(Hac ibâdeti) ömürde bir defa olmak hasebiyle, herkesin bilmediği, bir ibâdettir. Onu, hülâsa olarak bilmek için, önce bu husustaki tâbirleri ve İstılâhları beyân edecek. Mesâil ve vesâilin beyânından sonra da hac fiillerini, terkip edeceğiz.

Malûm olsun ki, bir hac, bir de omre vardır. Bunların ikisi de, ehli İslâmın kıblesi olan, Kâbei Mükerremeyi, ve onun civarında bulunan müşerref yerleri, ziyaretten ibarettir.

(Ziyâret): Görmeğe varmak ise de, burada maksat, ihram üzere tavaf ve sâyden ibaret olan, (Fiili mahsus) tur.

O (fiili mahsus), belli vakitte olur ve vakfeyi dahi, hâvi bulunur ise, (HAC), ve vakti mahsusa tâbi olmayarak, yalnız tavaf ve sâyden ibaret olursa, (OMRE) adını alır.

Bunların evvelkisine (Haccı Ekber) ve ikincisine (Haccı Asgar) dahi denir (2).

Haccı Ekberin, Cuma gününe mahsus olması, vârit değildir. Cumaya müsadif olan arefe gününün, sevabının ziyâdeliği, «Günlerin en efdali arefeye tesadüf eden cuma günüdür. Bu yetmiş hacdan daha efdaldir.» hadisi şerifiyle mübeyyendir. Nitekim, eyyam (Günler) bölümünde ayrıca anlatılacaktır.

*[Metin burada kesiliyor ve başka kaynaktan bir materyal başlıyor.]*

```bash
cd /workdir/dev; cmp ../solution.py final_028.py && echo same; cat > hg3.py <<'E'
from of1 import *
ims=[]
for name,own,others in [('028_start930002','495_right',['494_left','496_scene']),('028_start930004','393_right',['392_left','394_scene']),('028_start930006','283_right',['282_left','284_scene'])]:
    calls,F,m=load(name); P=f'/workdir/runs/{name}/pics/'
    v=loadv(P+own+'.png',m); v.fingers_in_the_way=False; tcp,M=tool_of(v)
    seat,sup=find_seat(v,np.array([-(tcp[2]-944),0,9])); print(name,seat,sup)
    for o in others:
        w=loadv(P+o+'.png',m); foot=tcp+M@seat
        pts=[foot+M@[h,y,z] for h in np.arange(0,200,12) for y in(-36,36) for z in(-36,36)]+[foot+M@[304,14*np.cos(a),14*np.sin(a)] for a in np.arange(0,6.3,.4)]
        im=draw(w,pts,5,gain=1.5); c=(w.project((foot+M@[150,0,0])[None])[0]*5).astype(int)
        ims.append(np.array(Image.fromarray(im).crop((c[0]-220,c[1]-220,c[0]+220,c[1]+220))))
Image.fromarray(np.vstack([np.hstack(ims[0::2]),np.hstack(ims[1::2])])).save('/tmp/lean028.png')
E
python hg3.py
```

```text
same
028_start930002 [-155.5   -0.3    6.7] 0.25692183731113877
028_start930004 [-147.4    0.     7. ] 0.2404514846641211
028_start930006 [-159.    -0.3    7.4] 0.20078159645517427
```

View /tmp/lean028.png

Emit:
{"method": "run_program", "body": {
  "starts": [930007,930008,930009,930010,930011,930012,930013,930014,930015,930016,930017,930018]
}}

Hem hac ve hem omre etmelidir ki, hadisi şerifte: «Hac ettiğiniz vakit, omre ve omre ettiğiniz vakit, hac dahi ederek onlardan birine, diğerini tâbi kılınız ki, hac ile omre arasında vâki olan mütâbaat, demirci ocağının, demir kirini giderdiği gibi, fakr ve zünubü giderir...» buyurulmuştur.

Haccın vaktine (3) (Mevsim), fillerine (Menâsik) tâbir olunur (4).

(Mevsim) âtîde mezkûr, hac aylarının, son on gününden ve (menâsik), tavaf, saiy ve vukuf fiillerinden ve bunların mütemmimatından ibârettir.

Hac etmemiş kimseye - ki, (Sarûr) denilir - şartlarının tahkikinde hac etmek - kendi niyyeti üzere - farzdır.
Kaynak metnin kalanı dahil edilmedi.